Why Ketanji Brown Jackson accused the Supreme Court of playing ‘Calvinball’ for Trump

Date: Category:politics Views:1 Comment:0


The newspaper comic strip “Calvin and Hobbes” had a fictional game called “Calvinball,” the rules of which are made up and constantly changing. The only fixed rule is that you can’t play it the same way twice.

The game appeared in a Supreme Court opinion Thursday, when Justice Ketanji Brown Jackson accused her colleagues of “Calvinball jurisprudence with a twist.”

In a solo opinion on the Trump administration’s quest to cut National Institutes of Health research grants, she wrote that in the court’s version of Calvinball, “this Administration always wins.”

It’s a remarkable statement from a sitting Supreme Court justice — she was clear to specify “this” administration — and not the first time that she has struck out on her own to publicly address her colleagues in stark terms.

Jackson is one of three Democratic appointees on the court, along with six Republican appointees. This was the latest example of Obama appointees Sonia Sotomayor and Elena Kagan declining to sign on to some of Jackson’s strongest language. (All three Democratic appointees joined Chief Justice John Roberts’ opinion in the NIH matter, a case that produced a tangle of separate opinions, including Jackson’s.)

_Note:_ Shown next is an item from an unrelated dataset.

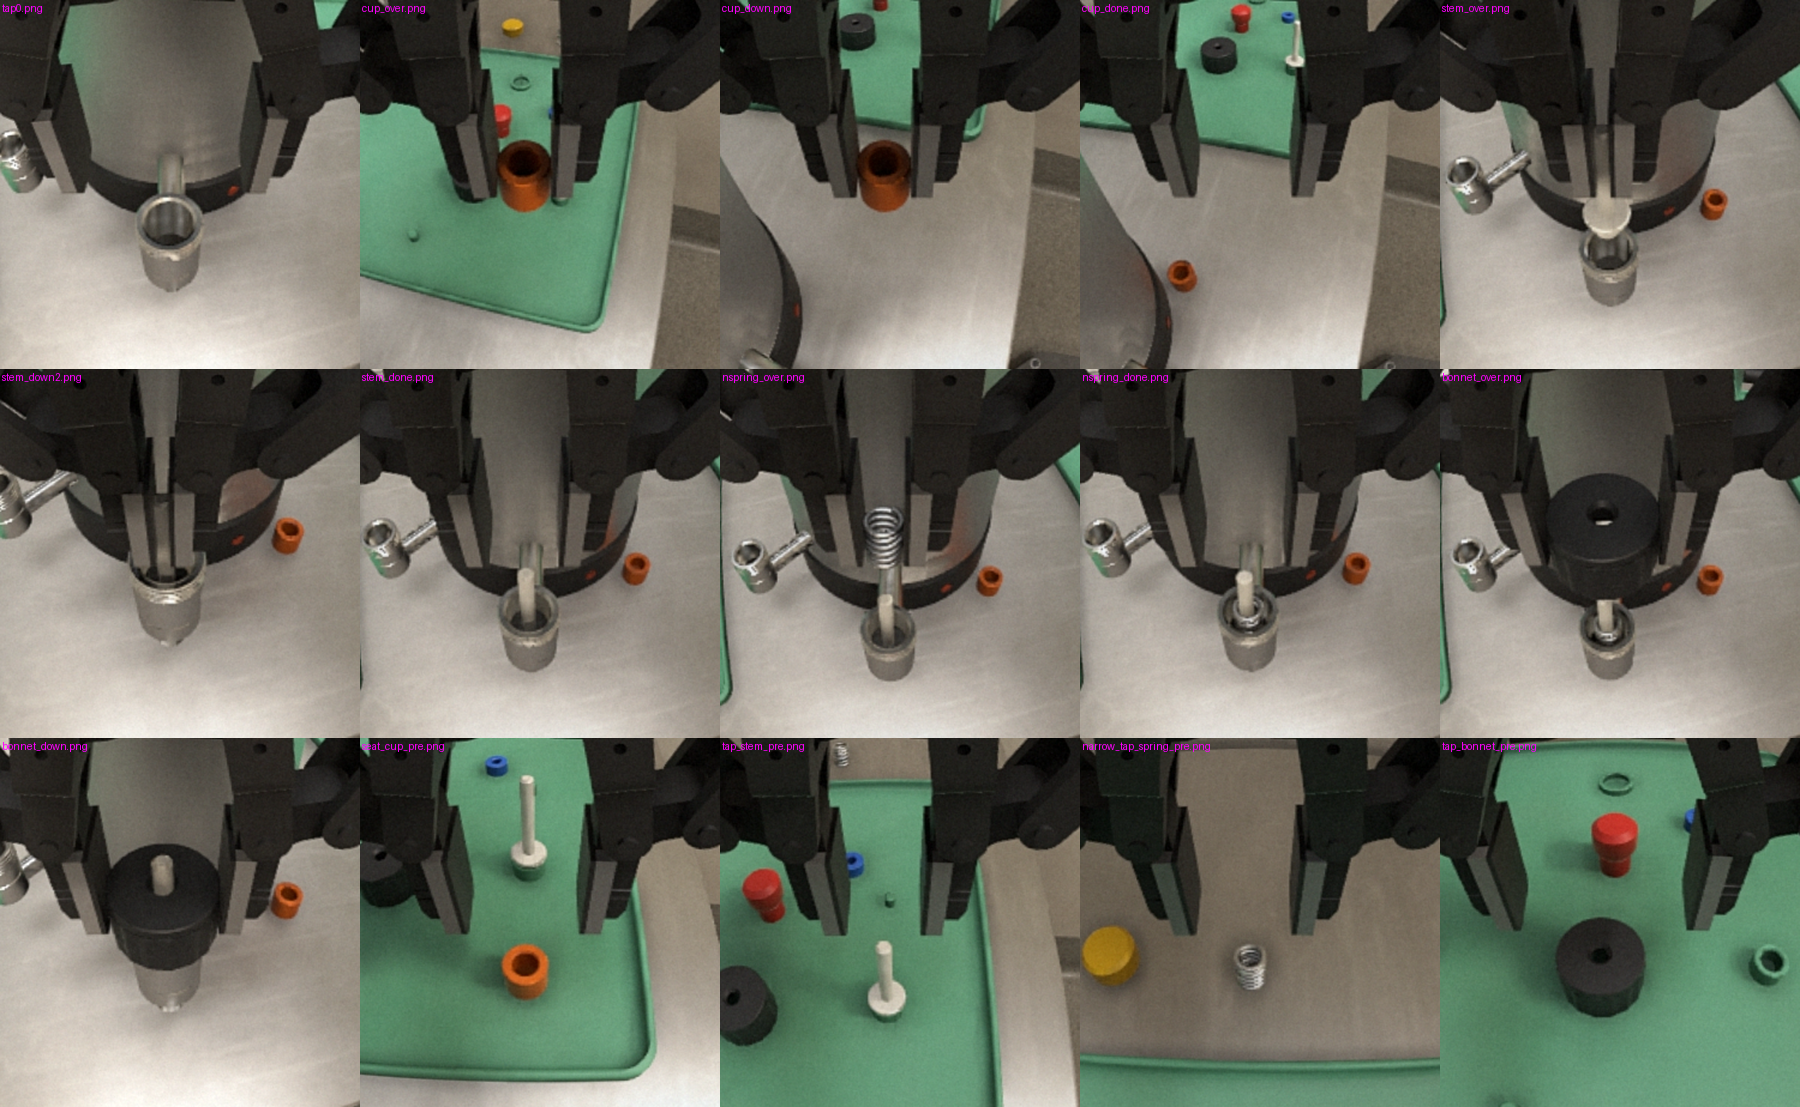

In her solo effort, Jackson described the NIH case as the “newest entry in the Court’s quest to make way for the Executive Branch.” She said it’s one that “has real consequences, for the law and for the public,” and she expressed the hope that “affected grant recipients can find a way to maintain their research studies — and their legal claims — long enough to give the Court the chance to change its mind.”

If the court changes course in the future and rules against the administration, that would seem to thwart Jackson’s Calvinball theory. But presumably she would be happy about that.